Einen sprunghaften Anstieg bei der Zahl der Krankschreibungen aus psychischer Ursache meldet eine große bundesweite Krankenkasse. Was hinter den Zahlen steckt.

Immer mehr Menschen sind belastet von Depressionen, Belastungsreaktionen und anderen seelischen Problemen – und das hat Auswirkungen auch auf die Arbeitswelt. Das legen Daten der KKH Kaufmännische Krankenkasse nahe, bei der bundesweit rund 1,6 Millionen Menschen versichert sind. Demnach ist die Zahl der Krankschreibungen von Berufstätigen aus psychischer Ursache im ersten Halbjahr 2023 rasant gestiegen.

Im gesamten Jahr 2022 kamen auf 100 Versicherte 339 Fehltage. Im ersten Halbjahr 2023 waren es bereits fast genauso viele, nämlich 303. Einen so starken Anstieg gab es in der jüngeren Vergangenheit zuvor nicht. Im Jahr 2019, also vor der Corona-Pandemie, waren es rund 274 Fehltage.

43
Prozent der erwerbstätigen Versicherten fühlen sich oft gestresst.

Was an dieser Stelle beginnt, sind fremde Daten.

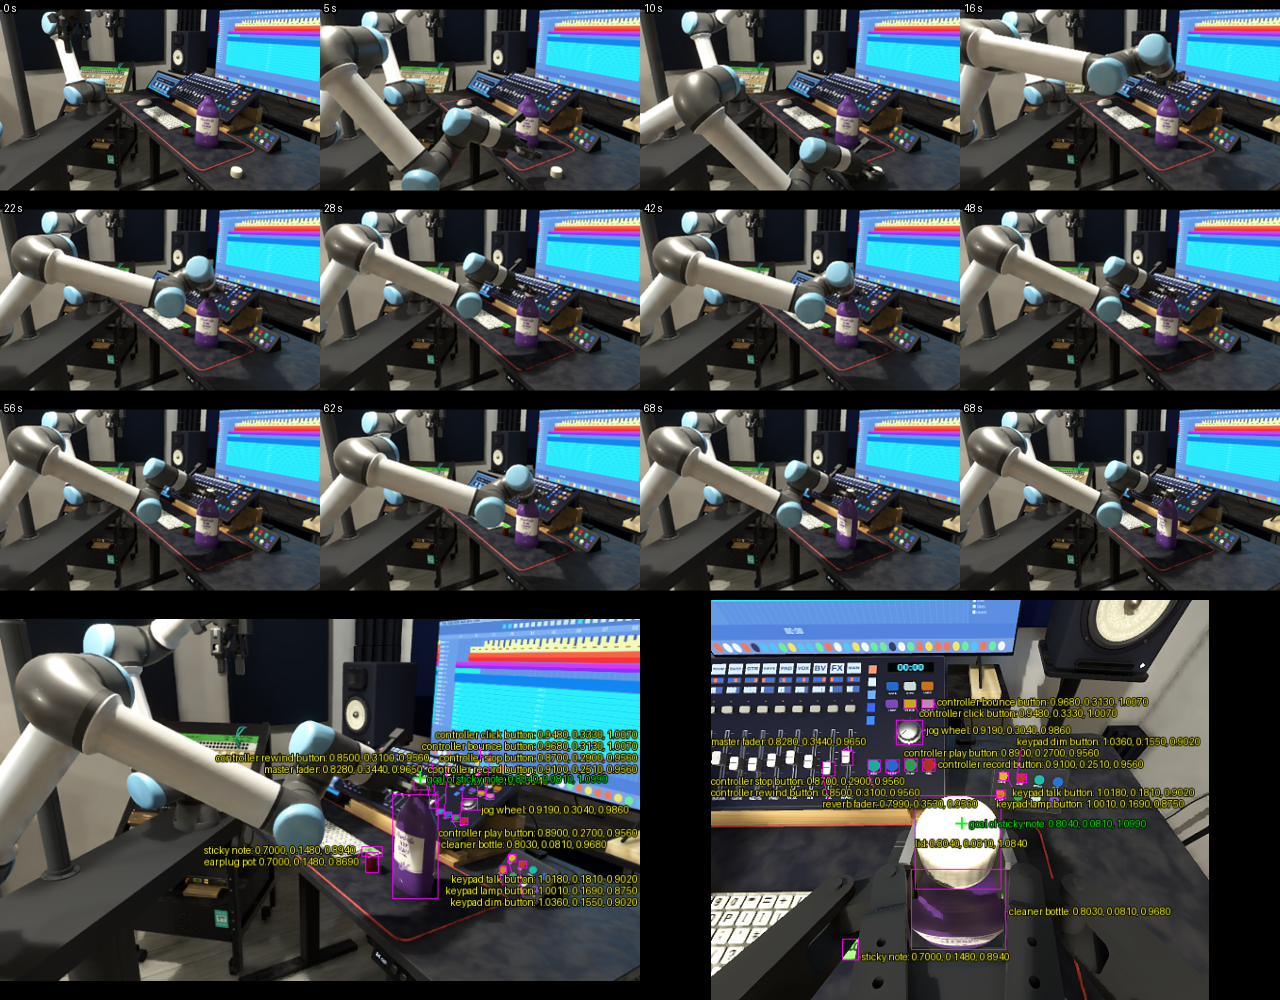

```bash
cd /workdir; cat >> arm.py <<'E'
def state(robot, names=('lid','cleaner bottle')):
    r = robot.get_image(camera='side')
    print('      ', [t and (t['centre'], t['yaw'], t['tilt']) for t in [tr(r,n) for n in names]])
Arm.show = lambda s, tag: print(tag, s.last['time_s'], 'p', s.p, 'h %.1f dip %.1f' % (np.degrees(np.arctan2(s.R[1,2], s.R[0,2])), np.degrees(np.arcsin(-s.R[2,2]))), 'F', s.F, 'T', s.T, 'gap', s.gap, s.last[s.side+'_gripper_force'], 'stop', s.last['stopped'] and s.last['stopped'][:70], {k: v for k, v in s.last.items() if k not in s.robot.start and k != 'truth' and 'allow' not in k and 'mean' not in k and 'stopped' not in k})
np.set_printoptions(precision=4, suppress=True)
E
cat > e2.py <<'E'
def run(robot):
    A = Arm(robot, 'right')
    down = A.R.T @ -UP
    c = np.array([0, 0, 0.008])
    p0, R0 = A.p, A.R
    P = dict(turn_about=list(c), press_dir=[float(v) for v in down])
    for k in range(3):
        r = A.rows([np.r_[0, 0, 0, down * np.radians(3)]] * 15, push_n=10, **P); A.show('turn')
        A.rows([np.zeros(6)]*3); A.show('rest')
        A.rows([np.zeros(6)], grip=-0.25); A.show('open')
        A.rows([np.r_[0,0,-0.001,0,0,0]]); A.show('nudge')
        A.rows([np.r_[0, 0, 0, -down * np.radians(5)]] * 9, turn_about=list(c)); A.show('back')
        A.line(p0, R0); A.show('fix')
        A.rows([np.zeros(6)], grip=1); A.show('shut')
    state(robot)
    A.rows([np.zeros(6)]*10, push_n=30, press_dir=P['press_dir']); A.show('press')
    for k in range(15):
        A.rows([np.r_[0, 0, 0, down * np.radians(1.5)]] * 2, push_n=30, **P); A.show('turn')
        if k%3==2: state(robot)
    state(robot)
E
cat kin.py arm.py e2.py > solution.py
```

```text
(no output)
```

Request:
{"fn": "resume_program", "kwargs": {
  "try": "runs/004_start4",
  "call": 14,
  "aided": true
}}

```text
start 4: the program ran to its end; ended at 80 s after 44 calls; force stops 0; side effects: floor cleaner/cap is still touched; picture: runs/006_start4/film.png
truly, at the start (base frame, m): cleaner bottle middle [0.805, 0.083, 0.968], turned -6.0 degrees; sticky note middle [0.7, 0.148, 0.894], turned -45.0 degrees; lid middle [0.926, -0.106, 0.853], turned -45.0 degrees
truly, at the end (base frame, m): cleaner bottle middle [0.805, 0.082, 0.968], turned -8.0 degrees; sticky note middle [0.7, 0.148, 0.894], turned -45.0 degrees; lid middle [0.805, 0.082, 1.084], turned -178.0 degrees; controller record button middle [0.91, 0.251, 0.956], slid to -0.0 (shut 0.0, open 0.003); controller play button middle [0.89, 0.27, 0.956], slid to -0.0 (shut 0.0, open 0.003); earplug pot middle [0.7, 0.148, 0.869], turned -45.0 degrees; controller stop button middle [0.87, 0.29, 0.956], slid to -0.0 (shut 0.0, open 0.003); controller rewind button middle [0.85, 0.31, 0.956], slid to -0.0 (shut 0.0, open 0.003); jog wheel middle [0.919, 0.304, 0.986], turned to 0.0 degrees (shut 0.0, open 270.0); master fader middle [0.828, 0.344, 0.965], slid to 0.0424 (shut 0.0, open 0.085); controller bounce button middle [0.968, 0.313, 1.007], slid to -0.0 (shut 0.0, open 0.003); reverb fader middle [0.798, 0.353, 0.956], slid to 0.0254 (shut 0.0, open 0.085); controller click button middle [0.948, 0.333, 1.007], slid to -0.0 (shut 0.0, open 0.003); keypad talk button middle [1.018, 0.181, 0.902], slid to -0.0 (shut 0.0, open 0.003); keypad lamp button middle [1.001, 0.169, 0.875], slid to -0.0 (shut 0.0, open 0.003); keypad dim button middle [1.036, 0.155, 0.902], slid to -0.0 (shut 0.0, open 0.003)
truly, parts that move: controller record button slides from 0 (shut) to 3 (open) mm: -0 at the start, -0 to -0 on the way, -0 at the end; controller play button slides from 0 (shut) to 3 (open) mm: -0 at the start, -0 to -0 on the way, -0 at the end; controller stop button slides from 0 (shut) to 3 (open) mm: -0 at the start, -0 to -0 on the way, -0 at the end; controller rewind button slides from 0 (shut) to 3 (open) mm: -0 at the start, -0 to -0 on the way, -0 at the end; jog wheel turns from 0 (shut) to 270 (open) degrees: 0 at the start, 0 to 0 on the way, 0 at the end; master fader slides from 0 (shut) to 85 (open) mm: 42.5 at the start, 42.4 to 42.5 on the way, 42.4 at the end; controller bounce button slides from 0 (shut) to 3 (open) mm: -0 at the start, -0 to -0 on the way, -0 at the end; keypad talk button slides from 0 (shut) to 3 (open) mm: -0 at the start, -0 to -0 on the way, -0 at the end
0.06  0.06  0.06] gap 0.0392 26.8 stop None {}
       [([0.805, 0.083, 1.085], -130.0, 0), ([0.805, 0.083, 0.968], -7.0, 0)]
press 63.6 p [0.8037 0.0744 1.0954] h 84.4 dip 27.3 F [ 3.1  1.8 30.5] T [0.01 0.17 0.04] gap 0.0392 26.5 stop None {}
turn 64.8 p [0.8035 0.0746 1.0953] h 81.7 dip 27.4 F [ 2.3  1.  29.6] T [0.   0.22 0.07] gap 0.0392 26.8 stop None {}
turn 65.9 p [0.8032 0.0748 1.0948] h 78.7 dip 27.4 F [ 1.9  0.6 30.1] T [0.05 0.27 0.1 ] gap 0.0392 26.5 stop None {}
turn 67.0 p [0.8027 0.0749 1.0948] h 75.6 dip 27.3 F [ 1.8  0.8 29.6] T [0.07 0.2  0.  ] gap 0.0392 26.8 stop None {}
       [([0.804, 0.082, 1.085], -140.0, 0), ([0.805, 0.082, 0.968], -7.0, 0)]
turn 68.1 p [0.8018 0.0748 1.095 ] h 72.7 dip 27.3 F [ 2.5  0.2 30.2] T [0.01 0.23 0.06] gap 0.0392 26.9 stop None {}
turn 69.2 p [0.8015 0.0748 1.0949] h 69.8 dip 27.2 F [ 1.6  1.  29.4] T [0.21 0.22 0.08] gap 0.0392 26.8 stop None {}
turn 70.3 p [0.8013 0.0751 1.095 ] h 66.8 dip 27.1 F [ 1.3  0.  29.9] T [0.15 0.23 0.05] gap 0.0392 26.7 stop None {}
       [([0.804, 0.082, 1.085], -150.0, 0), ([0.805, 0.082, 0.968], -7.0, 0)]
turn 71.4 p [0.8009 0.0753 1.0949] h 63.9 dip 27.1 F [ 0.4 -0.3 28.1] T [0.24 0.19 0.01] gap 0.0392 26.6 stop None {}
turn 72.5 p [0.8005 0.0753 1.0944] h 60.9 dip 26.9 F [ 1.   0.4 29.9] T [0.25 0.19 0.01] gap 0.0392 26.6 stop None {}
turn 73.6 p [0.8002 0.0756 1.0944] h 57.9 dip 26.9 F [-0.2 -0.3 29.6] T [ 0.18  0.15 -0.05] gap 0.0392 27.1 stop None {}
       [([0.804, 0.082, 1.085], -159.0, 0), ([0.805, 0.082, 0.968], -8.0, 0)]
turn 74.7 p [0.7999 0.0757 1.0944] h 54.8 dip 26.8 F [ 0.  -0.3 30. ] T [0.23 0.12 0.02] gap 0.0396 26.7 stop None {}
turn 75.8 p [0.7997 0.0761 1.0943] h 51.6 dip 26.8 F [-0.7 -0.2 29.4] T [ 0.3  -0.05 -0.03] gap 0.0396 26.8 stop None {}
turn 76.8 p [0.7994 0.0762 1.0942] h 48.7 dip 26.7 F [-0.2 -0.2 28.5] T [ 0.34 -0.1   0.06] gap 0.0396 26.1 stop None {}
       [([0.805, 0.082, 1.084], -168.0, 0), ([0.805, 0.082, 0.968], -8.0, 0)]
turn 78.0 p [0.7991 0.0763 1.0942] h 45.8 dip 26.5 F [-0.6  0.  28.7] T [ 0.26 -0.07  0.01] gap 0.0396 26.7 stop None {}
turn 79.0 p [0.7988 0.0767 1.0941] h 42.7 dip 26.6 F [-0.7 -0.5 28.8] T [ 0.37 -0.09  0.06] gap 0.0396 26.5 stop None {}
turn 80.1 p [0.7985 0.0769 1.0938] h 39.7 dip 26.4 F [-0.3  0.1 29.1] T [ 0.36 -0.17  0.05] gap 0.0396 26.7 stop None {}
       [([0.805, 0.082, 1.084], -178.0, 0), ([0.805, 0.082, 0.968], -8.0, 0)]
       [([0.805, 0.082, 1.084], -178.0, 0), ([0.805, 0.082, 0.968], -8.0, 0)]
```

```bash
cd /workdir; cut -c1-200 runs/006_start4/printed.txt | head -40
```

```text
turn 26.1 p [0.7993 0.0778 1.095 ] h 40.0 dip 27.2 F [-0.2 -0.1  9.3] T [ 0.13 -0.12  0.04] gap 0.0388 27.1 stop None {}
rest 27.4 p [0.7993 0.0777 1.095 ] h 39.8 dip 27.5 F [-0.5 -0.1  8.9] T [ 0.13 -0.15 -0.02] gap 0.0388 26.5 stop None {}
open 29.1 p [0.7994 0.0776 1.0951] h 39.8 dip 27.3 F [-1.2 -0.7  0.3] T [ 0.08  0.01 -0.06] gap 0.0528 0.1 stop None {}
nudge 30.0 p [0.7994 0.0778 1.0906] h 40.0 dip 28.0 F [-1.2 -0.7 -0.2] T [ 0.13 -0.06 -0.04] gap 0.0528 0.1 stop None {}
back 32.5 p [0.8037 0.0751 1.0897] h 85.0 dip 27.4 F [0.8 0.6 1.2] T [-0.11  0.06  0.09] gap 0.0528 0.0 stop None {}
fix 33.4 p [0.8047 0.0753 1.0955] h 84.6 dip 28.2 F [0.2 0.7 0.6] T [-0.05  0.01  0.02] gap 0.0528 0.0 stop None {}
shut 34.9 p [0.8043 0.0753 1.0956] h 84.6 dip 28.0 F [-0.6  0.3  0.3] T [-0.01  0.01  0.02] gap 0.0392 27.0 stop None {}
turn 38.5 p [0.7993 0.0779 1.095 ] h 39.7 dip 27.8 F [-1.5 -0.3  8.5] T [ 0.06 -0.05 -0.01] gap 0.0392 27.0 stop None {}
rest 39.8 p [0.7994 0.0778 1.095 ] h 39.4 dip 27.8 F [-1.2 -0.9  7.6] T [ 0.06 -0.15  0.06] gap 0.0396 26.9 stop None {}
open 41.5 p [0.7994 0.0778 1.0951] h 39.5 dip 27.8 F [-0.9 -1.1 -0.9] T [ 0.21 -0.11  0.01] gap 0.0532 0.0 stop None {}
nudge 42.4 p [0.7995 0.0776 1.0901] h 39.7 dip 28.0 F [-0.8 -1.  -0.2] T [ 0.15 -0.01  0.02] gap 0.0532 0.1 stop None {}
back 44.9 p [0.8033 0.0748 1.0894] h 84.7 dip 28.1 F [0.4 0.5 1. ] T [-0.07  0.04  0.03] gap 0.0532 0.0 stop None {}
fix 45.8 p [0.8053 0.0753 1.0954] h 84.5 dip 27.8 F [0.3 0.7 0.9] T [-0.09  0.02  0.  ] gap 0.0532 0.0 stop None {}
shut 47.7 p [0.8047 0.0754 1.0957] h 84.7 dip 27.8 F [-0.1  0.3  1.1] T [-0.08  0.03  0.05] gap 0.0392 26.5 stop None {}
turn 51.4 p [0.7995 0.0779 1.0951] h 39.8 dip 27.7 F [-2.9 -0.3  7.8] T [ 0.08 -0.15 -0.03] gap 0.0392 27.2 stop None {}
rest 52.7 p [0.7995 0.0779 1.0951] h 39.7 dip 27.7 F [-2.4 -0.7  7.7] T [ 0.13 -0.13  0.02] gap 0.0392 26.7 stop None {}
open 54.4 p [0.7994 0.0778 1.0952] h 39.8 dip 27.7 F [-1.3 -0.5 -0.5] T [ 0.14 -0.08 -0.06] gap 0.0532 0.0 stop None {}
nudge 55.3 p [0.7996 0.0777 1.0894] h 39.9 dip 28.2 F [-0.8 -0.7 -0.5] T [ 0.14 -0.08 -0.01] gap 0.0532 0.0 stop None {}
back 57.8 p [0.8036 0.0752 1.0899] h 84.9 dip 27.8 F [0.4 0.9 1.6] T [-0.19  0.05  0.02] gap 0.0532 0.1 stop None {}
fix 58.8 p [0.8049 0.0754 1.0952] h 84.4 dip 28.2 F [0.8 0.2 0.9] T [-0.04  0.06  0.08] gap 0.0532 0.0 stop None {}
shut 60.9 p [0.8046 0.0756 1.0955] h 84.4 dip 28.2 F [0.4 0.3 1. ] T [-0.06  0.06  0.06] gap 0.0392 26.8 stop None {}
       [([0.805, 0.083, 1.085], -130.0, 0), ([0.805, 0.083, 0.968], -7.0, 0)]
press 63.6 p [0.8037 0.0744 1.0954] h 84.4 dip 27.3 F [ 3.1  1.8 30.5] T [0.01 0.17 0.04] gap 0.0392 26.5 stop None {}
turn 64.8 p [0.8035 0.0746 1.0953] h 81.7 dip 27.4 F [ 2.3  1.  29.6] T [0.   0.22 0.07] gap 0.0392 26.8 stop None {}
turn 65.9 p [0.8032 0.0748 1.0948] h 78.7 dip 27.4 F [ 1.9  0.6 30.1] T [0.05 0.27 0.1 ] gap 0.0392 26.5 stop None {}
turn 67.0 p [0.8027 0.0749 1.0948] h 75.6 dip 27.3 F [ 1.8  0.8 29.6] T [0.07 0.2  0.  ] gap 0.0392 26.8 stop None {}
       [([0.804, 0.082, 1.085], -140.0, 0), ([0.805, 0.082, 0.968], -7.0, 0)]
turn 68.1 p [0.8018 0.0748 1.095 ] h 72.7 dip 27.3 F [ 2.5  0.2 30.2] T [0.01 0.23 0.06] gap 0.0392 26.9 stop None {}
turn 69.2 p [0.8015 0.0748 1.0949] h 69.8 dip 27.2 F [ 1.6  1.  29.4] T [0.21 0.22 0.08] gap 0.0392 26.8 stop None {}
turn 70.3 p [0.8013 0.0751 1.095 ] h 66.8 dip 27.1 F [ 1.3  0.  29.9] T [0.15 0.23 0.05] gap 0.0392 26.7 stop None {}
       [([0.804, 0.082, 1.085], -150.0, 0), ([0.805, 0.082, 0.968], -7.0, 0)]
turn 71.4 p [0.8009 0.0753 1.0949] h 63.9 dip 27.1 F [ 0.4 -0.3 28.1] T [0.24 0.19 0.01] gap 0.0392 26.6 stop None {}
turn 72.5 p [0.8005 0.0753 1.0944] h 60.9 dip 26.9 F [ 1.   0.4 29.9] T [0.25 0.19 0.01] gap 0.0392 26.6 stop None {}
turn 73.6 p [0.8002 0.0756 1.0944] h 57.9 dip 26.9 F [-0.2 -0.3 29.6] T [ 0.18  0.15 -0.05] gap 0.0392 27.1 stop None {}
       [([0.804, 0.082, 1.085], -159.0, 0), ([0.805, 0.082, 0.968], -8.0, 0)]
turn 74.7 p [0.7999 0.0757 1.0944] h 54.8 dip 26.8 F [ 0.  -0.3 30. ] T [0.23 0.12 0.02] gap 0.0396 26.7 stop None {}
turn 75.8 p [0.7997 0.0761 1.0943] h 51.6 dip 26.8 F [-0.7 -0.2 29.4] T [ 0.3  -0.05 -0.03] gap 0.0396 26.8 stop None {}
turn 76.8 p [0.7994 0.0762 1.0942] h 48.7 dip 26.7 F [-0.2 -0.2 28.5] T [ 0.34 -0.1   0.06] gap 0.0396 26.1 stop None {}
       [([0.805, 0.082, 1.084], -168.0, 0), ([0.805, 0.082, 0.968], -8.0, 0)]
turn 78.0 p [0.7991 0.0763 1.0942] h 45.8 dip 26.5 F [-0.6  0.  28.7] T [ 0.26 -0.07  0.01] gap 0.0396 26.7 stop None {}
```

Entsprechend stieg auch die Arbeitsunfähigkeitsquote, also die Zahl der Krankschreibungen im Verhältnis zu den berufstätigen Versicherten: Im ersten Halbjahr 2022 lag sie noch bei 3,9 Prozent, im ersten Halbjahr 2023 bei 5,2 Prozent.

Am häufigsten diagnostiziert wurden akute Belastungsreaktionen und Anpassungsstörungen, also Schwierigkeiten, mit belastenden Lebenssituationen umzugehen (zusammen 40,9 Prozent). Zweithäufigste Ursache der Krankschreibung sind depressive Episoden (17,1 Prozent).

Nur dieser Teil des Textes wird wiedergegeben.